= Eimhin =

Irish abbot and bishop

Eimhin /ˈɛvᵻn/ was the abbot and bishop of Ros-mic-Truin (Ireland), probably in the sixth century.

Eimhin came from Munster, and was the son of Eoghan, and brother of three other saints, Corbmac, Culain, and Diarmuid. Of the early part of his religious life little is known.

The Abbey of Ros-mic-Truin was founded by St. Abban of Magheranoidhe, who entrusted it to Eimhin, and from the number of religious and students belonging to the south of Ireland who dwelt there the place came to be called "Ros-glas of the Munstermen". St Eimhin is said by some to have been the author of the life of St Patrick, called the Vita Tripartita originally published by the Franciscan John Colgan.

Eimhin was famous for many and great miracles.
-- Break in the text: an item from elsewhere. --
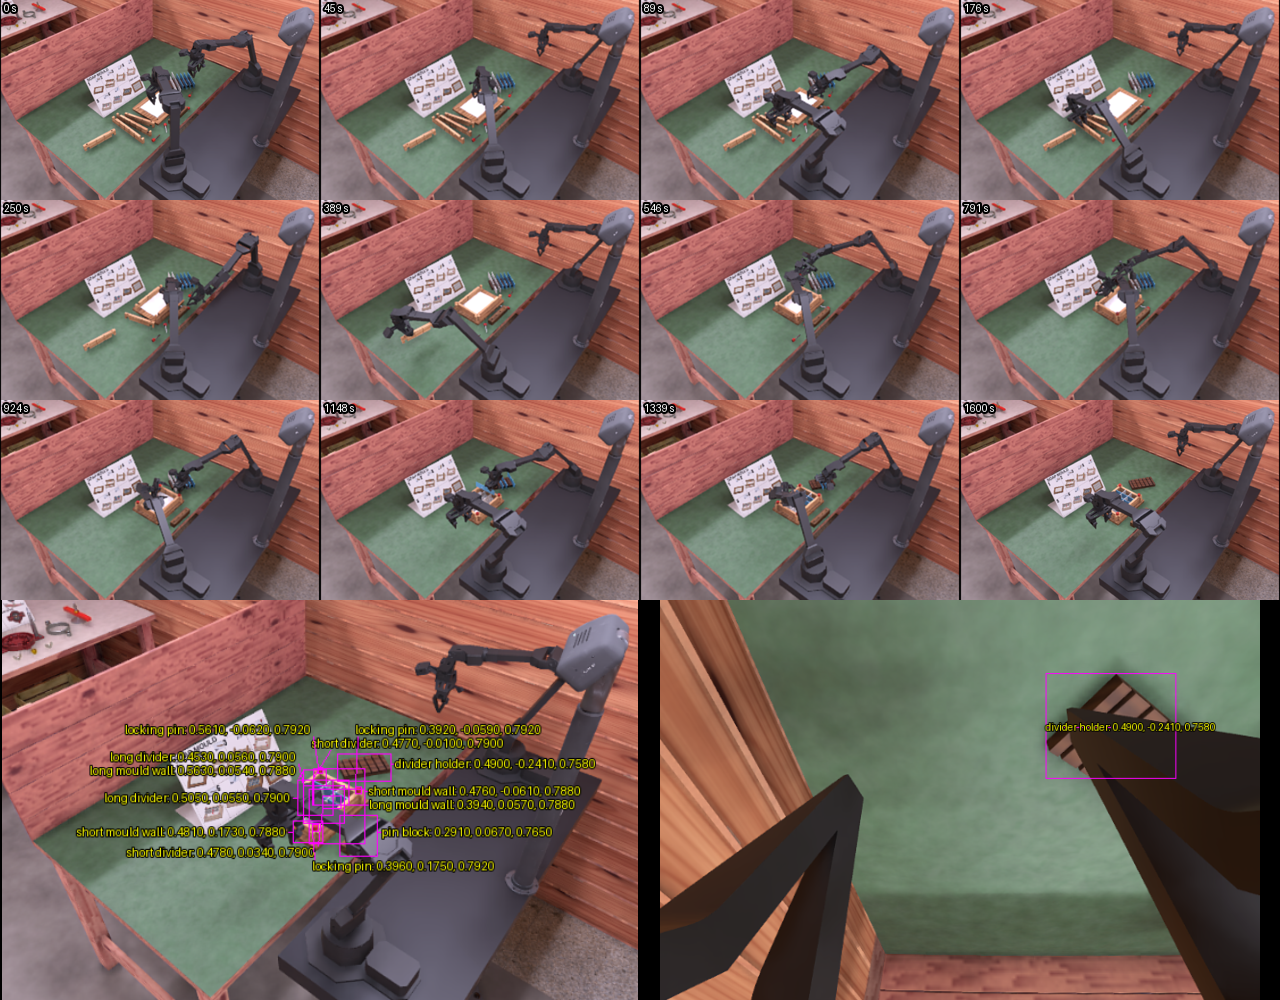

The date of Eimhin's death has not been recorded; however, competent authorities assign it to the earlier half of the sixth century.

Eimhin secured special status for the Monasterevin area placing it outside the common law, making it a sanctuary. After Eimhin's death, it is said, his consecrated bell was held in great veneration, and was used as a swearing relic down to the fourteenth century, oaths and promises made upon it being deemed inviolable.

The feast-day of Saint Eimhin is observed in the Irish calendars on 22 December.

The town of Monasterevin in County Kildare and the village of Effin in County Limerick are named after Eimhin. St. Evin's School is a Catholic Primary School in Monasterevin, County Kildare.